En contraposición a las palabras de Bertranpetit, Georges Kutukudjian, director de la Unidad de Bioética de la Unesco, apuntó algunos de los dilemas éticos planteados por la biotecnología y los estudios de genética. El problema del determinismo genético salió de nuevo a la luz y con él la posibilidad de utilizar esta ciencia con fines discriminatorios. También se refirió en su exposición a aspectos puntuales que plantea la puesta en marcha de estas técnicas, tales como la aprobación o no de determinados protocolos de terapia génica sobre la base de sus objetivos o de su planteamiento y de las necesidades económicas que conllevan, lo cual podría originar mayores diferencias entre sectores de población ya de por sí separados. Estos problemas éticos son difíciles de resolver y la respuesta a los mismos no debe pasar por la prohibición sino por el diálogo.

Por último, Jordi Camí, director del IMIM y delegado del rector de la Universidad Pompeu Fabra para la puesta en marcha de la nueva Facultad de Ciencias de la Salud y la Vida, insistió en la necesidad de aumentar la cultura científica de la sociedad.
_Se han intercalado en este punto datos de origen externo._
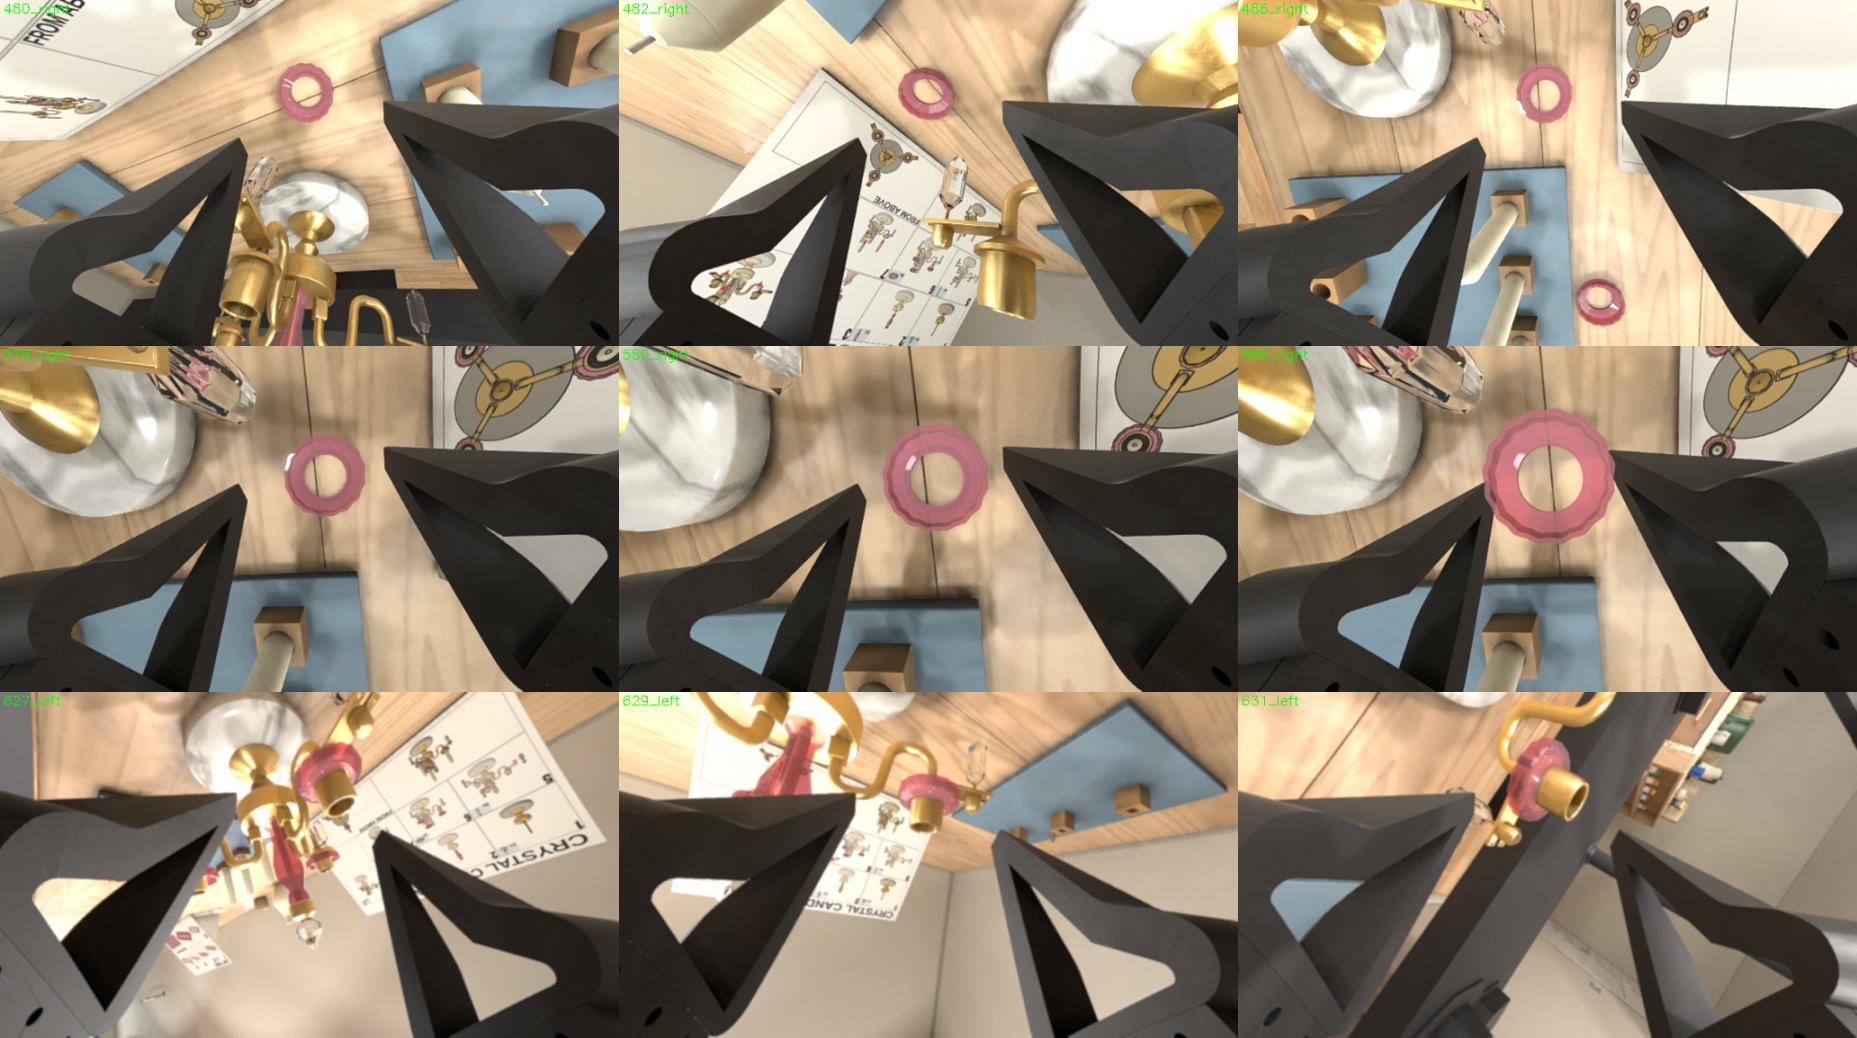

Sólo de esta forma puede alcanzarse una auténtica democracia científica, expresando opiniones y tomando decisiones de forma responsable. No obstante, elevar la educación de un país no es labor sencilla. Muy al contrario, supone un reto para todos: los científicos, los medios de comunicación y los educadores.

De esta forma finalizaba la exposición de los ponentes, antes de que se abriera el turno de preguntas. Cada uno aportaba así su visión de cómo la biotecnología y los estudios sobre genética influyen en la sociedad. Como en cualquier otro aspecto de la ciencia, o de la vida misma, algunos de estos puntos de vista eran contrarios, aunque en algo coincidieron todos los ponentes, en la necesidad de una mejor difusión de los conocimientos científicos para poder establecer un diálogo auténticamente productivo.